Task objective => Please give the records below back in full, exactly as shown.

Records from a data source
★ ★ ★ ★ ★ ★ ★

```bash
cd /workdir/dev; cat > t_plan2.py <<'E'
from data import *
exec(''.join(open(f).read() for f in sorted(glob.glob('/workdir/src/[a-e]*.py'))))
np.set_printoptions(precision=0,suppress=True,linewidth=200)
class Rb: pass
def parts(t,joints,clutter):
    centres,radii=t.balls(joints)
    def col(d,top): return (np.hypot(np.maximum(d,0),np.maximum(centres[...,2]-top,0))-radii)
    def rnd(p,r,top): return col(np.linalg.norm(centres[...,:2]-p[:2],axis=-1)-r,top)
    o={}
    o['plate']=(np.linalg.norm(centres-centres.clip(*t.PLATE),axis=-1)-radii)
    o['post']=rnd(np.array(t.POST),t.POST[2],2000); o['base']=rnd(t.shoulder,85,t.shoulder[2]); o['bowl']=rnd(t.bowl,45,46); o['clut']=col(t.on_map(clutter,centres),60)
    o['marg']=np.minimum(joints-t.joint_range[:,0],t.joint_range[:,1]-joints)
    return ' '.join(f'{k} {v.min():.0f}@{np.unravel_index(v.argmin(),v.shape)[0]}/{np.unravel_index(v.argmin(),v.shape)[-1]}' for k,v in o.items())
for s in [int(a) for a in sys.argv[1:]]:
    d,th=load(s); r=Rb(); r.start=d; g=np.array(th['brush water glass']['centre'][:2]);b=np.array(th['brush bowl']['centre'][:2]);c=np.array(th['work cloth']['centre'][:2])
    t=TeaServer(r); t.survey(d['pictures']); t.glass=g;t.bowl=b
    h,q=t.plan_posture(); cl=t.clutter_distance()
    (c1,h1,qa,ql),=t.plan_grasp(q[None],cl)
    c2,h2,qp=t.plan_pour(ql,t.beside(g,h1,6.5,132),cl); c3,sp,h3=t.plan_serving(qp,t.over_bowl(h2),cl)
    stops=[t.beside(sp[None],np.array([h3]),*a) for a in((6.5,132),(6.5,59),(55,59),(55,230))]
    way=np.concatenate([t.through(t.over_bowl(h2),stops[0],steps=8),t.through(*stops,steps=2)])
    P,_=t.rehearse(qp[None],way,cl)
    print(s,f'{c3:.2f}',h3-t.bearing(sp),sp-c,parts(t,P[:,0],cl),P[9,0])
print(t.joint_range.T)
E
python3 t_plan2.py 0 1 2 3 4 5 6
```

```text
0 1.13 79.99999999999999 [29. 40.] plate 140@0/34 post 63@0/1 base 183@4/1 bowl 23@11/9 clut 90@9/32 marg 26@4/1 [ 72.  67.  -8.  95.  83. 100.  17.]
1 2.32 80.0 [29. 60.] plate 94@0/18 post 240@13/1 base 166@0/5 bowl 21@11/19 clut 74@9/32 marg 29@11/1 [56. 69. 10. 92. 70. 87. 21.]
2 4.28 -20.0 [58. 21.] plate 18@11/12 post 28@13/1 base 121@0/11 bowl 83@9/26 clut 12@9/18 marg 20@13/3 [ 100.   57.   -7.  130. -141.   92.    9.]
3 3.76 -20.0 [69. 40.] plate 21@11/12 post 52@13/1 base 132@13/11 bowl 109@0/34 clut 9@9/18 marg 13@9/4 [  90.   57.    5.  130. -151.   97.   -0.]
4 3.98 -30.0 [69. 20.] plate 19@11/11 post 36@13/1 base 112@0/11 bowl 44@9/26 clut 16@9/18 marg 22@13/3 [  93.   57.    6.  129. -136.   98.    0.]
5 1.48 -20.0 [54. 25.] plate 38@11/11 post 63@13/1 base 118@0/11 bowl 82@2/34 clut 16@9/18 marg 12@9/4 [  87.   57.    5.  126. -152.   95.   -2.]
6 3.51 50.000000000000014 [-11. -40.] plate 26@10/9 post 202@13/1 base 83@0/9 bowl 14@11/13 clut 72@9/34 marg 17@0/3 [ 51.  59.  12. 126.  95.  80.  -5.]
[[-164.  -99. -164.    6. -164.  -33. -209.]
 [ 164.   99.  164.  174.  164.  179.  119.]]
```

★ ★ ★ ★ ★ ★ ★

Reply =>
```bash
cd /workdir/dev; cat > t_plan2.py <<'E'
from data import *
exec(''.join(open(f).read() for f in sorted(glob.glob('/workdir/src/[a-e]*.py'))))
np.set_printoptions(precision=0,suppress=True,linewidth=200)
class Rb: pass
def parts(t,joints,clutter):
    centres,radii=t.balls(joints)
    def col(d,top): return (np.hypot(np.maximum(d,0),np.maximum(centres[...,2]-top,0))-radii)
    def rnd(p,r,top): return col(np.linalg.norm(centres[...,:2]-p[:2],axis=-1)-r,top)
    o={}
    o['plate']=(np.linalg.norm(centres-centres.clip(*t.PLATE),axis=-1)-radii)
    o['post']=rnd(np.array(t.POST),t.POST[2],2000); o['base']=rnd(t.shoulder,85,t.shoulder[2]); o['bowl']=rnd(t.bowl,45,46); o['clut']=col(t.on_map(clutter,centres),60)
    o['marg']=np.minimum(joints-t.joint_range[:,0],t.joint_range[:,1]-joints)
    return ' '.join(f'{k} {v.min():.0f}@{np.unravel_index(v.argmin(),v.shape)[0]}/{np.unravel_index(v.argmin(),v.shape)[-1]}' for k,v in o.items())
for s in [int(a) for a in sys.argv[1:]]:
    d,th=load(s); r=Rb(); r.start=d; g=np.array(th['brush water glass']['centre'][:2]);b=np.array(th['brush bowl']['centre'][:2]);c=np.array(th['work cloth']['centre'][:2])
    t=TeaServer(r); t.survey(d['pictures']); t.glass=g;t.bowl=b
    h,q=t.plan_posture(); cl=t.clutter_distance()
    (c1,h1,qa,ql),=t.plan_grasp(q[None],cl)
    c2,h2,qp=t.plan_pour(ql,t.beside(g,h1,6.5,132),cl); c3,sp,h3=t.plan_serving(qp,t.over_bowl(h2),cl)
    stops=[t.beside(sp[None],np.array([h3]),*a) for a in((6.5,132),(6.5,59),(55,59),(55,230))]
    way=np.concatenate([t.through(t.over_bowl(h2),stops[0],steps=8),t.through(*stops,steps=2)])
    P,_=t.rehearse(qp[None],way,cl)
    print(s,f'{c3:.2f}',h3-t.bearing(sp),sp-c,parts(t,P[:,0],cl),P[9,0])
print(t.joint_range.T)
E
python3 t_plan2.py 0 1 2 3 4 5 6
```

```text
0 1.13 79.99999999999999 [29. 40.] plate 140@0/34 post 63@0/1 base 183@4/1 bowl 23@11/9 clut 90@9/32 marg 26@4/1 [ 72.  67.  -8.  95.  83. 100.  17.]
1 2.32 80.0 [29. 60.] plate 94@0/18 post 240@13/1 base 166@0/5 bowl 21@11/19 clut 74@9/32 marg 29@11/1 [56. 69. 10. 92. 70. 87. 21.]
2 4.28 -20.0 [58. 21.] plate 18@11/12 post 28@13/1 base 121@0/11 bowl 83@9/26 clut 12@9/18 marg 20@13/3 [ 100.   57.   -7.  130. -141.   92.    9.]
3 3.76 -20.0 [69. 40.] plate 21@11/12 post 52@13/1 base 132@13/11 bowl 109@0/34 clut 9@9/18 marg 13@9/4 [  90.   57.    5.  130. -151.   97.   -0.]
4 3.98 -30.0 [69. 20.] plate 19@11/11 post 36@13/1 base 112@0/11 bowl 44@9/26 clut 16@9/18 marg 22@13/3 [  93.   57.    6.  129. -136.   98.    0.]
5 1.48 -20.0 [54. 25.] plate 38@11/11 post 63@13/1 base 118@0/11 bowl 82@2/34 clut 16@9/18 marg 12@9/4 [  87.   57.    5.  126. -152.   95.   -2.]
6 3.51 50.000000000000014 [-11. -40.] plate 26@10/9 post 202@13/1 base 83@0/9 bowl 14@11/13 clut 72@9/34 marg 17@0/3 [ 51.  59.  12. 126.  95.  80.  -5.]
[[-164.  -99. -164.    6. -164.  -33. -209.]
 [ 164.   99.  164.  174.  164.  179.  119.]]
```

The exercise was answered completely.